This is possible to do in a fairly clean way.

I'm assuming you're starting with a standard tableview set up with a standard NSFetchResultsController that uses Apple's sample code.

First you need two utility functions:

- (NSIndexPath *)mapIndexPathFromFetchResultsController:(NSIndexPath *)indexPath
{
    if (indexPath.section == 0)
        indexPath = [NSIndexPath indexPathForRow:indexPath.row+1 inSection:indexPath.section];

    return indexPath;
}

- (NSIndexPath *)mapIndexPathToFetchResultsController:(NSIndexPath *)indexPath
{
    if (indexPath.section == 0)
        indexPath = [NSIndexPath indexPathForRow:indexPath.row-1 inSection:indexPath.section];

    return indexPath;
}

These should be fairly self explanatory - they're just helpers to deal with adding the extra row when we want to use an index path from the fetched results controllers to access the table, or removing it when going the other way.

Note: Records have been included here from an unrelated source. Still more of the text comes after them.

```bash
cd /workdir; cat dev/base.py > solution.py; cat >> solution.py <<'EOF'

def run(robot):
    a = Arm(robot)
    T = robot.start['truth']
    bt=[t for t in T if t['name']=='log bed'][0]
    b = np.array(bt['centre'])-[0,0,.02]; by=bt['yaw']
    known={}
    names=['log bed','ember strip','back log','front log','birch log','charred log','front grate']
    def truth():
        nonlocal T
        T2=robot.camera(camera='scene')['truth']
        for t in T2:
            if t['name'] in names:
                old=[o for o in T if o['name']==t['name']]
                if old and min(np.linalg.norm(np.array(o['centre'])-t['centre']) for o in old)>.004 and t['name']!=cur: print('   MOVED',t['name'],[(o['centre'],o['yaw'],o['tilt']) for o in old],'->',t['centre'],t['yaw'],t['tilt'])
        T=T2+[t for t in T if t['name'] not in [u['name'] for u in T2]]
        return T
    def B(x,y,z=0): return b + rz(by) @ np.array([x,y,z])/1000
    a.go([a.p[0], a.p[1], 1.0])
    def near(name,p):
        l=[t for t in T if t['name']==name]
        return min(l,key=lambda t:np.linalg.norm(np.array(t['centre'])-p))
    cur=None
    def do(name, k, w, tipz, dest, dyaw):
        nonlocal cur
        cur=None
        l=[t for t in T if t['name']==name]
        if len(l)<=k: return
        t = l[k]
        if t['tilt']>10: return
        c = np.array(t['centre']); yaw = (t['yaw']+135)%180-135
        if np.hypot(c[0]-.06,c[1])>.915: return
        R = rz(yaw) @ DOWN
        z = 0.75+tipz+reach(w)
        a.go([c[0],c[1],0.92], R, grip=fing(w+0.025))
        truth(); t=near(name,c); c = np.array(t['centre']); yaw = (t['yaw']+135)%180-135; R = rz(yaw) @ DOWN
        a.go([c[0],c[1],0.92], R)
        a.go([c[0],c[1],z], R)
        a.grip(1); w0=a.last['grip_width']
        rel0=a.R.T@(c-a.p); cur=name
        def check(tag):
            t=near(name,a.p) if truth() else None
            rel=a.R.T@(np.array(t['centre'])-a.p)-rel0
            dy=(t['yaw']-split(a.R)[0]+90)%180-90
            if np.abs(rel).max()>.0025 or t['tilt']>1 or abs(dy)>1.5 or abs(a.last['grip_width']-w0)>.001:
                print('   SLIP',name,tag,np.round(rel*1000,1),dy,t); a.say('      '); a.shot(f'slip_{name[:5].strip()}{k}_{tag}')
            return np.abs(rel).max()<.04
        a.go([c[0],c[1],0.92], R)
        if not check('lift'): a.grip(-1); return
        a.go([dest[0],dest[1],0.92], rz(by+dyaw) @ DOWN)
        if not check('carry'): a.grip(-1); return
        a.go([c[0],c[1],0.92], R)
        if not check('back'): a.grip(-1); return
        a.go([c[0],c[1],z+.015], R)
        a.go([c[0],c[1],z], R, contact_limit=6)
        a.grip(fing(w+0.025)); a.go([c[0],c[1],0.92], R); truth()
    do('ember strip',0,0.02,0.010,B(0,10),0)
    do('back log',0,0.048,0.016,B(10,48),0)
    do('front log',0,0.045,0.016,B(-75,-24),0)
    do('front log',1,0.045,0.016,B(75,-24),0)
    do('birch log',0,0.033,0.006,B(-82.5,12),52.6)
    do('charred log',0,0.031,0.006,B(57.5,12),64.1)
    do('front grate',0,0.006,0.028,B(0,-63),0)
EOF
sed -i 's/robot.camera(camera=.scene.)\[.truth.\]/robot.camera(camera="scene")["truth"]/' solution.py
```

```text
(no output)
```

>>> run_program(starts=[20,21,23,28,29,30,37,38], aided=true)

Then we need to create the extra cell:

- (UITableViewCell *)tableView:(UITableView *)tableView cellForRowAtIndexPath:(NSIndexPath *)indexPath {
    static NSString *CellIdentifier = @"MyCellId";

    if (indexPath.section == 0 && indexPath.row == 0)
    {
        UITableViewCell *cell;
        cell = [[[UITableViewCell alloc] initWithStyle:UITableViewCellStyleDefault reuseIdentifier:nil] autorelease];
        cell.selectionStyle = UITableViewCellSelectionStyleGray;
        cell.textLabel.text = NSLocalizedString(@"Extra cell text", nil);

        return cell;
    }

    UITableViewCell *cell = [tableView dequeueReusableCellWithIdentifier:CellIdentifier];
    if (cell == nil) {
        cell = [UITableViewCell alloc] initWithStyle:UITableViewCellStyleDefault reuseIdentifier:nil] autorelease];
    }

    [self configureCell:cell atIndexPath:indexPath];

    return cell;
}

make sure we configure it correctly (configurecell will only be called for cells from the fetch results controller):

// the indexPath parameter here is the one for the table; ie. it's offset from the fetched result controller's indexes
- (void)configureCell:(SyncListViewCell *)cell atIndexPath:(NSIndexPath *)indexPath {
    indexPath = [self mapIndexPathToFetchResultsController:indexPath];

    id *obj = [fetchedResultsController objectAtIndexPath:indexPath];
    <... perform normal cell setup ...>
}

and tell the tableview it exists:

- (NSInteger)tableView:(UITableView *)tableView numberOfRowsInSection:(NSInteger)section {
    NSInteger numberOfRows = 0;

    if ([[fetchedResultsController sections] count] > 0) {
        id <NSFetchedResultsSectionInfo> sectionInfo = [[fetchedResultsController sections] objectAtIndex:section];
        numberOfRows = [sectionInfo numberOfObjects];
    }

    if (section == 0)
        numberOfRows++;

    return numberOfRows;
}

and respond to selection:

- (void)tableView:(UITableView *)tableView didSelectRowAtIndexPath:(NSIndexPath *)indexPath
{
    [tableView deselectRowAtIndexPath:indexPath animated:YES];

    if (indexPath.section == 0 && indexPath.row == 0)
    {
        [self doExtraAction];
        return;
    }

    ... deal with selection for other cells ...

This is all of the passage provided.